Derive the relation between the equilibrium constant $K$,reaction quotient $Q_{c}$,and Gibbs energy change $\Delta G$.

(N/A) The thermodynamic relationship between Gibbs energy change and the reaction quotient is given by the equation:
$\Delta G = \Delta G^{\circ} + RT \ln Q \quad (Eq. I)$
Where:
$\Delta G^{\circ} = \text{Standard Gibbs energy change}$
$\Delta G = \text{Gibbs energy change at any state}$
$R = \text{Gas constant} = 8.314 \ J \ mol^{-1} \ K^{-1}$
$T = \text{Temperature in Kelvin}$
$Q = \text{Reaction quotient}$
At equilibrium,the system reaches a state where $\Delta G = 0$ and $Q = K_{c}$. Substituting these values into $(Eq. I)$:
$0 = \Delta G^{\circ} + RT \ln K$
$\Delta G^{\circ} = -RT \ln K$
$\ln K = -\frac{\Delta G^{\circ}}{RT} \quad (Eq. II)$
Taking the antilog of both sides,we get:
$K = e^{-\Delta G^{\circ} / RT} \quad (Eq.

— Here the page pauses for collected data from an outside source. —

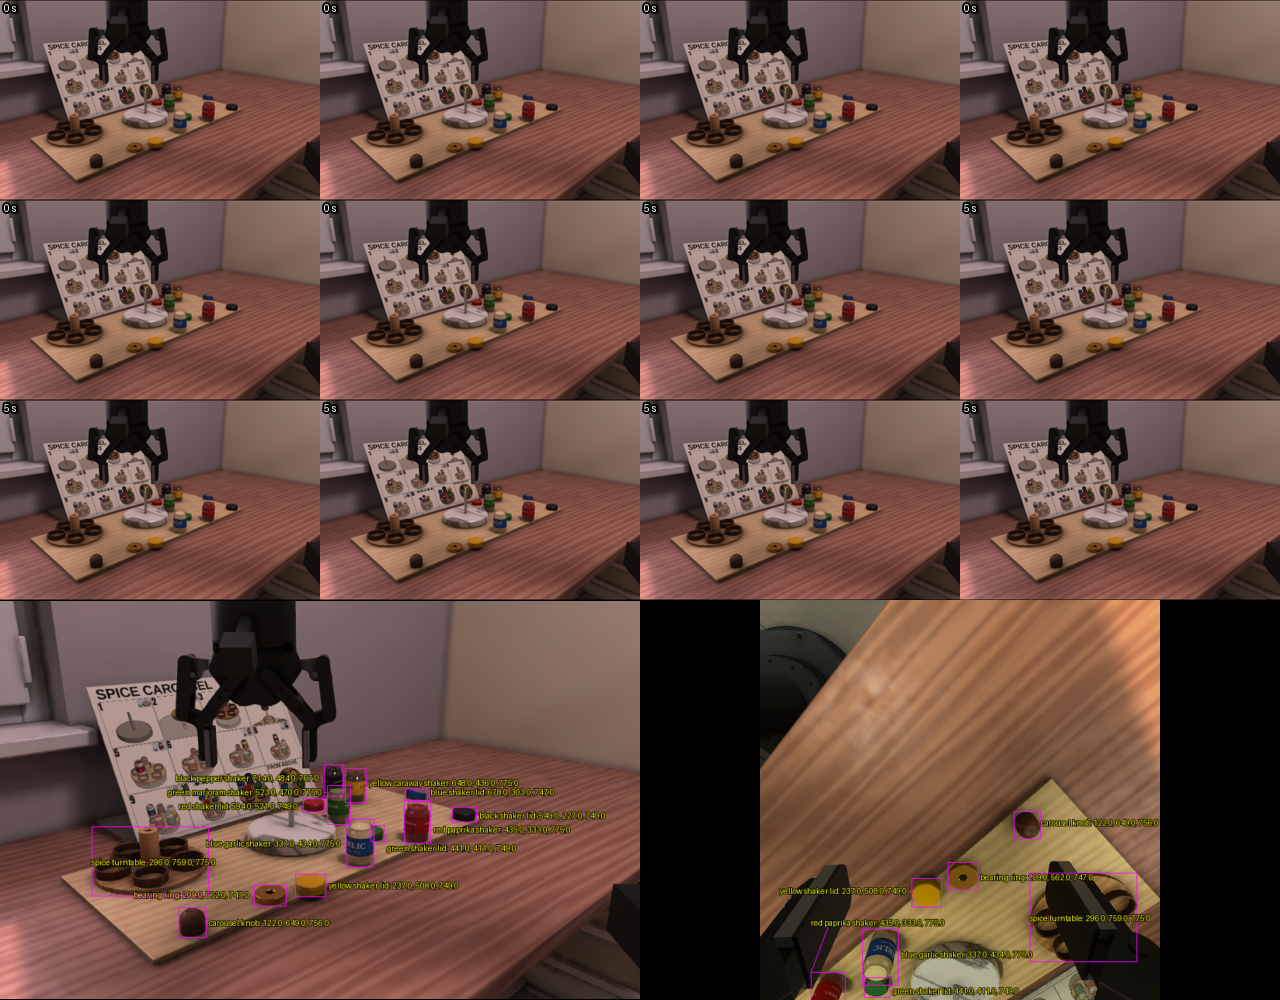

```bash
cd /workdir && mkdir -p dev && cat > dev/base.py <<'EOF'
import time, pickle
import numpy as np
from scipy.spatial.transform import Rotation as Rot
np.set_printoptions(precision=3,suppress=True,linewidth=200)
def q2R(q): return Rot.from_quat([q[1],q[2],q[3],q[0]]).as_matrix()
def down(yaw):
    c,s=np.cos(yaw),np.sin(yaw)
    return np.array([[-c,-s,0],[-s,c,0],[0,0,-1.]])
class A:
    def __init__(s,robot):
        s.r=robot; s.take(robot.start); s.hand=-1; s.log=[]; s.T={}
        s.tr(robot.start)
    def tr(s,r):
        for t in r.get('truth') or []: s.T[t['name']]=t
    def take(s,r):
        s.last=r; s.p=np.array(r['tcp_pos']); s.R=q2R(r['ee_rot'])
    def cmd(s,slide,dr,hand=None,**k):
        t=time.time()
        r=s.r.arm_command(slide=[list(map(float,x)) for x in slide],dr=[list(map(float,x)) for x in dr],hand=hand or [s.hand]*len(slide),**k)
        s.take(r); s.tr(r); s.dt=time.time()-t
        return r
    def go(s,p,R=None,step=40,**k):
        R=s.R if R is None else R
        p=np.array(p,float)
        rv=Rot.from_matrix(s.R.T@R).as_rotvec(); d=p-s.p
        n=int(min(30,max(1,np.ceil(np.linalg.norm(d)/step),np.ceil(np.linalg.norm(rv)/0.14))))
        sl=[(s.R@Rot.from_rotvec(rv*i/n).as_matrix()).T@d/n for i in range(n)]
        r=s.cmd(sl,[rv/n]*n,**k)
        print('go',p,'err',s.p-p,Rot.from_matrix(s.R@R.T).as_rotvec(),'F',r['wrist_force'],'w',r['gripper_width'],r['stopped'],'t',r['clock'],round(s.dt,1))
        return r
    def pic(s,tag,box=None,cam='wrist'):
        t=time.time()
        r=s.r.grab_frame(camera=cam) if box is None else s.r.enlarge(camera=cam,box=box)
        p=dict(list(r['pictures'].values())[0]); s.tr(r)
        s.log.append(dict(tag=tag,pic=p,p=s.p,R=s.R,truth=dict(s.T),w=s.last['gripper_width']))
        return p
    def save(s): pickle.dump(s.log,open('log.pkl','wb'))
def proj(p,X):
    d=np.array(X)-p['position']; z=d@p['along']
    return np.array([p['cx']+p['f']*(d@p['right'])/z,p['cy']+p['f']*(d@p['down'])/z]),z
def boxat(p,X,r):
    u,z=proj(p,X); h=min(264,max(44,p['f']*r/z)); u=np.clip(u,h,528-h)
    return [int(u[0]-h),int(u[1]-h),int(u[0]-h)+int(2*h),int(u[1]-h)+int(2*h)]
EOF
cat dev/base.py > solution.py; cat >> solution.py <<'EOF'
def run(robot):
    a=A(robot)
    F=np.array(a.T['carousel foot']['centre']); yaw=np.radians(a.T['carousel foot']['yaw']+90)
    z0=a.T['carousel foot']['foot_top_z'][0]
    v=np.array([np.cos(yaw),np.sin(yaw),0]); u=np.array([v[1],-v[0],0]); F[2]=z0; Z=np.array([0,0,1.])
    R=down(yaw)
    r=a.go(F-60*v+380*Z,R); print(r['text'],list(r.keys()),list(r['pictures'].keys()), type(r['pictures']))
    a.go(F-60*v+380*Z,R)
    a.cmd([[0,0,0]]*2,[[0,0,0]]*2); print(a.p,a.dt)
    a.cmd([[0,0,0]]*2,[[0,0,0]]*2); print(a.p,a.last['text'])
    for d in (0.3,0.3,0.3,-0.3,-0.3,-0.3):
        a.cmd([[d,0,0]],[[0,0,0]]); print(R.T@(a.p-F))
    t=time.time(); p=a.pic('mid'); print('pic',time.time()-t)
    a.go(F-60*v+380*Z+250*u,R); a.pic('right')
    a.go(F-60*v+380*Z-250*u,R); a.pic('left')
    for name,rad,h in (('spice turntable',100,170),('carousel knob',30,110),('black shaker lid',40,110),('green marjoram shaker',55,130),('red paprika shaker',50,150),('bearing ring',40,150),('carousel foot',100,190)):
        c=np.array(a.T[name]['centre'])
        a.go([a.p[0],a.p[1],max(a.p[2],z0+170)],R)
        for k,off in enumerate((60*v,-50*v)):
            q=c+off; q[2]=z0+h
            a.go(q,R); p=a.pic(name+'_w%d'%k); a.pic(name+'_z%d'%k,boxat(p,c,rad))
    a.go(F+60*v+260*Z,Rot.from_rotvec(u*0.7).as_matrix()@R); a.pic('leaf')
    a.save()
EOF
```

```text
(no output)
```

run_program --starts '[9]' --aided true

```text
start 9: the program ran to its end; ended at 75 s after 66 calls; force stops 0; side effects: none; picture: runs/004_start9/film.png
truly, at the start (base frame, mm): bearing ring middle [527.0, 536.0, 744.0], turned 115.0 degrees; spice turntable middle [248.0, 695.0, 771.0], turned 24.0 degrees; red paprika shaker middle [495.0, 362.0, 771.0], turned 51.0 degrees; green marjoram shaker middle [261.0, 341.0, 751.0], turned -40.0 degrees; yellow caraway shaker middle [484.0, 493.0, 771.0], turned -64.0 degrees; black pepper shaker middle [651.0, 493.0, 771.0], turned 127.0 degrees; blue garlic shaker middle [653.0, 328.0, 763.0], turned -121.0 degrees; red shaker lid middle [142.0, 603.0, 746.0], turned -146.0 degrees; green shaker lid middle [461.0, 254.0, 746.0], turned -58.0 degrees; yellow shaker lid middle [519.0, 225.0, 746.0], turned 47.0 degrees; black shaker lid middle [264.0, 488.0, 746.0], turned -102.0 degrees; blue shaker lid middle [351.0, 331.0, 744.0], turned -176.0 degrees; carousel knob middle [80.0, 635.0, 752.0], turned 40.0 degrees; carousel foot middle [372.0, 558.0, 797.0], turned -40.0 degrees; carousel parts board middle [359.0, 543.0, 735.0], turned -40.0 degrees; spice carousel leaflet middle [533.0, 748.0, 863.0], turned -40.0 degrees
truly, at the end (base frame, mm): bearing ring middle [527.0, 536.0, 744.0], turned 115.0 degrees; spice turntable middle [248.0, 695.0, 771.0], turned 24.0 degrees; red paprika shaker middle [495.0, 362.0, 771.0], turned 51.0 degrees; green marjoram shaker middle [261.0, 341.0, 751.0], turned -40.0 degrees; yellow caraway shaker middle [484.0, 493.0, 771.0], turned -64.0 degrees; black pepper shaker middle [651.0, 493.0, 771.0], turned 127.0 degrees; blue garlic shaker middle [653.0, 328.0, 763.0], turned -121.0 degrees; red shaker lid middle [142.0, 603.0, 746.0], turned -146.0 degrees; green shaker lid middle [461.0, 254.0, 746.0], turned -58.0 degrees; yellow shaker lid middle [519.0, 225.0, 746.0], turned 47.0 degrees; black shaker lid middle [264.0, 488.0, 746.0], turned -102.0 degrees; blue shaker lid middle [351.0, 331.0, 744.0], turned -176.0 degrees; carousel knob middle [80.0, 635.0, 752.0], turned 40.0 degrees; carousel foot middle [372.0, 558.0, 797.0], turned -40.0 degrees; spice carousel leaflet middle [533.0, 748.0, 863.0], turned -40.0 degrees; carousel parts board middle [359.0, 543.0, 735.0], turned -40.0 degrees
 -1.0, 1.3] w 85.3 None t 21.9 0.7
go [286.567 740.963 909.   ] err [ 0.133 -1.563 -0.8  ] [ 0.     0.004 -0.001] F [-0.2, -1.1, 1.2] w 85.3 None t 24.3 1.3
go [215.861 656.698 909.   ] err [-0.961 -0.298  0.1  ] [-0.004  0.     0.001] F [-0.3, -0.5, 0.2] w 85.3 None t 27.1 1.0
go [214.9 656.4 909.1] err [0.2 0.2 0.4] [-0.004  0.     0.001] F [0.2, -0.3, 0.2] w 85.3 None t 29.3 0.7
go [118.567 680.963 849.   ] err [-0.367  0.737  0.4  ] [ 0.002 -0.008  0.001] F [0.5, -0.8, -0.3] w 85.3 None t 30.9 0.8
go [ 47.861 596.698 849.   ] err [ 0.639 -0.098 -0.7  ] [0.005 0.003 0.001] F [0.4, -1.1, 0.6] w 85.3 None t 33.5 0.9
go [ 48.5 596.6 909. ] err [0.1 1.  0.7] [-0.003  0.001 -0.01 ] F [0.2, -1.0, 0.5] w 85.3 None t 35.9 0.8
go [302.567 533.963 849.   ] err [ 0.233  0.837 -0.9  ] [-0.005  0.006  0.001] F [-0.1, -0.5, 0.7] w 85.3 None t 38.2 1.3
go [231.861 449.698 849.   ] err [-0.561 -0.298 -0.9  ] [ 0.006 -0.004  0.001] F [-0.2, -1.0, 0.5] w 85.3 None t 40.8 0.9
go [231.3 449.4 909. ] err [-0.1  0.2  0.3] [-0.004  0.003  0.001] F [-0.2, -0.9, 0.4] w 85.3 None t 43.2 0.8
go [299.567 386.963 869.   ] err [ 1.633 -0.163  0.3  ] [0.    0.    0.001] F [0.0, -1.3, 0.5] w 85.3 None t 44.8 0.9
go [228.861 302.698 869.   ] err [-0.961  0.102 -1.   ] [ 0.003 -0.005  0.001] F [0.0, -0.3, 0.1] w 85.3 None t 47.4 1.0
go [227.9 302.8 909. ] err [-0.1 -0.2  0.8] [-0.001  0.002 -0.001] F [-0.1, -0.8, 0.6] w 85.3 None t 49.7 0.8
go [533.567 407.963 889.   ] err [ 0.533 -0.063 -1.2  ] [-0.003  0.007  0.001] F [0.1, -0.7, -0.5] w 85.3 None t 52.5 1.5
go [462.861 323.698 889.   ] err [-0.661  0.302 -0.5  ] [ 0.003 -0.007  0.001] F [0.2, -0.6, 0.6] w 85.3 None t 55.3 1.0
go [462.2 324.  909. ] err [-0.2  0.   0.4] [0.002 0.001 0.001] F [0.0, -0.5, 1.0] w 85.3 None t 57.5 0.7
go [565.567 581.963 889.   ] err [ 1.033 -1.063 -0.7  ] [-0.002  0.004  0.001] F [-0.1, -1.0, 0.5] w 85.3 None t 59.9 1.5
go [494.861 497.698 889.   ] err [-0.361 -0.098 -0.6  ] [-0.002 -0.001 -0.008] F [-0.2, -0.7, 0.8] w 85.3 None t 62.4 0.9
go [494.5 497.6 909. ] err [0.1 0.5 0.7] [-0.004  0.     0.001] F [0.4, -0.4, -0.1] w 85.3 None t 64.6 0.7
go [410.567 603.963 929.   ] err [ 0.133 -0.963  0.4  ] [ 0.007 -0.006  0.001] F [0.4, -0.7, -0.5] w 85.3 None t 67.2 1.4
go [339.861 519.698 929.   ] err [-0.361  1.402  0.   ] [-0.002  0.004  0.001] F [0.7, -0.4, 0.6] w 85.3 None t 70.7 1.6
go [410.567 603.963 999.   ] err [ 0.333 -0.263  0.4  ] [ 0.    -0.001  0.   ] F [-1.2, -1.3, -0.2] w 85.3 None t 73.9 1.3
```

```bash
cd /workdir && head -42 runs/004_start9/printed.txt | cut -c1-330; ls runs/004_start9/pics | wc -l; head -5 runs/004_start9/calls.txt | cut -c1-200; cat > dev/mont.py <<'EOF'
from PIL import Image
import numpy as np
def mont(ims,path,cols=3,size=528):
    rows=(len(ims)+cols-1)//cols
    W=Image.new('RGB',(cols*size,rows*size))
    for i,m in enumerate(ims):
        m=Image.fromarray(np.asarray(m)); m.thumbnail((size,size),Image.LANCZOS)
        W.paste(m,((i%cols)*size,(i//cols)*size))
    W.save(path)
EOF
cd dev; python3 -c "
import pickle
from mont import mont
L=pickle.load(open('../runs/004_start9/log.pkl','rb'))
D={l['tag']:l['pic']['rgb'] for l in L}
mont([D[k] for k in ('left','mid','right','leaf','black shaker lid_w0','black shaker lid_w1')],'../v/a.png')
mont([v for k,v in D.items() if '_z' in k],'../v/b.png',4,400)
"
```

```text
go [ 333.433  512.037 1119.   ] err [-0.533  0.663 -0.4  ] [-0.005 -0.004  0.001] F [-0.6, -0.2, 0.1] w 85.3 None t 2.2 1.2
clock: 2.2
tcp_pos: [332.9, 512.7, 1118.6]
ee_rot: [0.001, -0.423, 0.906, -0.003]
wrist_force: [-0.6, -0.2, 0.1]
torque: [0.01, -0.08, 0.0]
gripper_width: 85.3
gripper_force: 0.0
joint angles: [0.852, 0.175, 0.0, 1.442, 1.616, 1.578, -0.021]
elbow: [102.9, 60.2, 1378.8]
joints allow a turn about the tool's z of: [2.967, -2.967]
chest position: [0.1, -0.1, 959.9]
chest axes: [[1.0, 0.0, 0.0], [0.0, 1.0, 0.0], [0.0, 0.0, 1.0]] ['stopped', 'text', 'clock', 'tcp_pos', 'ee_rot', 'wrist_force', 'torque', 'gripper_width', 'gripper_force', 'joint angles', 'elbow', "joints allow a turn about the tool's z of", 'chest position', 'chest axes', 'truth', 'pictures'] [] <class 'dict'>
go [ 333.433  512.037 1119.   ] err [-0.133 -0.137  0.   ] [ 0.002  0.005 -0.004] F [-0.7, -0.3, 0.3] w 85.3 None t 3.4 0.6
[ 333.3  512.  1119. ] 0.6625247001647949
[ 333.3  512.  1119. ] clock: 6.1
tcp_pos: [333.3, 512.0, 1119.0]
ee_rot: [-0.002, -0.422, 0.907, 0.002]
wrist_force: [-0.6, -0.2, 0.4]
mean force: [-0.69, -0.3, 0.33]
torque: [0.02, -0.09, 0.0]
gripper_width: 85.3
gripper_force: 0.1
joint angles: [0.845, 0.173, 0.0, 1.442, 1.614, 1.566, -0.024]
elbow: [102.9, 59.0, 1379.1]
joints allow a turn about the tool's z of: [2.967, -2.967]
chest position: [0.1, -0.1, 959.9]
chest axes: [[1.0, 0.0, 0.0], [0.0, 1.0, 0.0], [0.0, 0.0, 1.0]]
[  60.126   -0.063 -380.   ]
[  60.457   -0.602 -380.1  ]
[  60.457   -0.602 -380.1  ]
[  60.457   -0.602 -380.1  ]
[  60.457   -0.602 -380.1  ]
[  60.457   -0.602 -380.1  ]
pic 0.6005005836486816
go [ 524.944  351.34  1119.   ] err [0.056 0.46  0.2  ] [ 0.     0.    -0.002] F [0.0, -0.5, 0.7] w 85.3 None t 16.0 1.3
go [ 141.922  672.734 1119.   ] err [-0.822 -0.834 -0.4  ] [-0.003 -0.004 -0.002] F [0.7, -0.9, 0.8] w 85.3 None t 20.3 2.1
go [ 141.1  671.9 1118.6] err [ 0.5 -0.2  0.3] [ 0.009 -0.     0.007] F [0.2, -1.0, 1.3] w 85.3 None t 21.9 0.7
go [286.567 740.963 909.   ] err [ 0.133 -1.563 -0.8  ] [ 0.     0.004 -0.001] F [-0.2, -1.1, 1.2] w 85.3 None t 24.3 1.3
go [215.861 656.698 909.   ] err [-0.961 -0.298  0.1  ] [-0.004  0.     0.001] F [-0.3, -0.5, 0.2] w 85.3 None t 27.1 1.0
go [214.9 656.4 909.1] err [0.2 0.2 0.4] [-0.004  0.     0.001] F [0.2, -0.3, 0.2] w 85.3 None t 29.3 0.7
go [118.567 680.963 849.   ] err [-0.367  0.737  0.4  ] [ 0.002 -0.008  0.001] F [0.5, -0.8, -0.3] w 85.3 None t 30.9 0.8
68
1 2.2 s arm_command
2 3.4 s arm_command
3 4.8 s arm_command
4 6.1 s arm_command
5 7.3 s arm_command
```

III)$
Significance of $\Delta G^{\circ}$:
If $\Delta G^{\circ} < 0$,then $-\Delta G^{\circ} / RT$ is positive,so $K > 1$,indicating a spontaneous reaction where products predominate.
If $\Delta G^{\circ} > 0$,then $-\Delta G^{\circ} / RT$ is negative,so $K < 1$,indicating a non-spontaneous reaction where reactants predominate.